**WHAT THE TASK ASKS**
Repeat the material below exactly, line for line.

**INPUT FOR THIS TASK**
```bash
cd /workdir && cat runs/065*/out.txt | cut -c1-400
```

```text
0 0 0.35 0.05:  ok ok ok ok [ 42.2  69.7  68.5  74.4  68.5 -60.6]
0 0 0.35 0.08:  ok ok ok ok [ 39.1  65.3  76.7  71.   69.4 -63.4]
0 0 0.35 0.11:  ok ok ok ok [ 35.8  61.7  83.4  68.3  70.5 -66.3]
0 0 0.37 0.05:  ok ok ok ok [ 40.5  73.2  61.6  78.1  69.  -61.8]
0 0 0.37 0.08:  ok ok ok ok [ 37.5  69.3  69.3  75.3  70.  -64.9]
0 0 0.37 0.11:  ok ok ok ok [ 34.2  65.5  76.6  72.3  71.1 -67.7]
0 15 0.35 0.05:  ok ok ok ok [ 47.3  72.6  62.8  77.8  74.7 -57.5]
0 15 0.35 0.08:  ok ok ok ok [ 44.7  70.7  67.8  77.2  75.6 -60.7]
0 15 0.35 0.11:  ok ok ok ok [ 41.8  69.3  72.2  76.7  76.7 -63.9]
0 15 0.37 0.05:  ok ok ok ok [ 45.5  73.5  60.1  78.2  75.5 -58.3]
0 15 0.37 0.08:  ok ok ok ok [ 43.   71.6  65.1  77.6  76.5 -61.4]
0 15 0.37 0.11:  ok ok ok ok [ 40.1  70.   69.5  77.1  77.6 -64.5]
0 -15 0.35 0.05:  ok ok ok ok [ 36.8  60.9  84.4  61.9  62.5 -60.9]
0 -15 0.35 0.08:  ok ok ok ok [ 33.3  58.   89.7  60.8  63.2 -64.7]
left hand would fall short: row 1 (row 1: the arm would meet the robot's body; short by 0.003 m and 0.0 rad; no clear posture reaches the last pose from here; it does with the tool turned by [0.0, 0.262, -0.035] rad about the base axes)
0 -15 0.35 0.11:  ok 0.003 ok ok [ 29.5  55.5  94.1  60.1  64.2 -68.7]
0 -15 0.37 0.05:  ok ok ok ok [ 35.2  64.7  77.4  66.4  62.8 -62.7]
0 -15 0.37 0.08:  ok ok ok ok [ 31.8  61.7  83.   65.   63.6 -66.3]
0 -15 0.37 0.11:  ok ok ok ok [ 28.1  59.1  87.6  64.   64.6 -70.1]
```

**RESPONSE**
```bash
cd /workdir && cat runs/065*/out.txt | cut -c1-400
```

```text
0 0 0.35 0.05:  ok ok ok ok [ 42.2  69.7  68.5  74.4  68.5 -60.6]
0 0 0.35 0.08:  ok ok ok ok [ 39.1  65.3  76.7  71.   69.4 -63.4]
0 0 0.35 0.11:  ok ok ok ok [ 35.8  61.7  83.4  68.3  70.5 -66.3]
0 0 0.37 0.05:  ok ok ok ok [ 40.5  73.2  61.6  78.1  69.  -61.8]
0 0 0.37 0.08:  ok ok ok ok [ 37.5  69.3  69.3  75.3  70.  -64.9]
0 0 0.37 0.11:  ok ok ok ok [ 34.2  65.5  76.6  72.3  71.1 -67.7]
0 15 0.35 0.05:  ok ok ok ok [ 47.3  72.6  62.8  77.8  74.7 -57.5]
0 15 0.35 0.08:  ok ok ok ok [ 44.7  70.7  67.8  77.2  75.6 -60.7]
0 15 0.35 0.11:  ok ok ok ok [ 41.8  69.3  72.2  76.7  76.7 -63.9]
0 15 0.37 0.05:  ok ok ok ok [ 45.5  73.5  60.1  78.2  75.5 -58.3]
0 15 0.37 0.08:  ok ok ok ok [ 43.   71.6  65.1  77.6  76.5 -61.4]
0 15 0.37 0.11:  ok ok ok ok [ 40.1  70.   69.5  77.1  77.6 -64.5]
0 -15 0.35 0.05:  ok ok ok ok [ 36.8  60.9  84.4  61.9  62.5 -60.9]
0 -15 0.35 0.08:  ok ok ok ok [ 33.3  58.   89.7  60.8  63.2 -64.7]
left hand would fall short: row 1 (row 1: the arm would meet the robot's body; short by 0.003 m and 0.0 rad; no clear posture reaches the last pose from here; it does with the tool turned by [0.0, 0.262, -0.035] rad about the base axes)
0 -15 0.35 0.11:  ok 0.003 ok ok [ 29.5  55.5  94.1  60.1  64.2 -68.7]
0 -15 0.37 0.05:  ok ok ok ok [ 35.2  64.7  77.4  66.4  62.8 -62.7]
0 -15 0.37 0.08:  ok ok ok ok [ 31.8  61.7  83.   65.   63.6 -66.3]
0 -15 0.37 0.11:  ok ok ok ok [ 28.1  59.1  87.6  64.   64.6 -70.1]
```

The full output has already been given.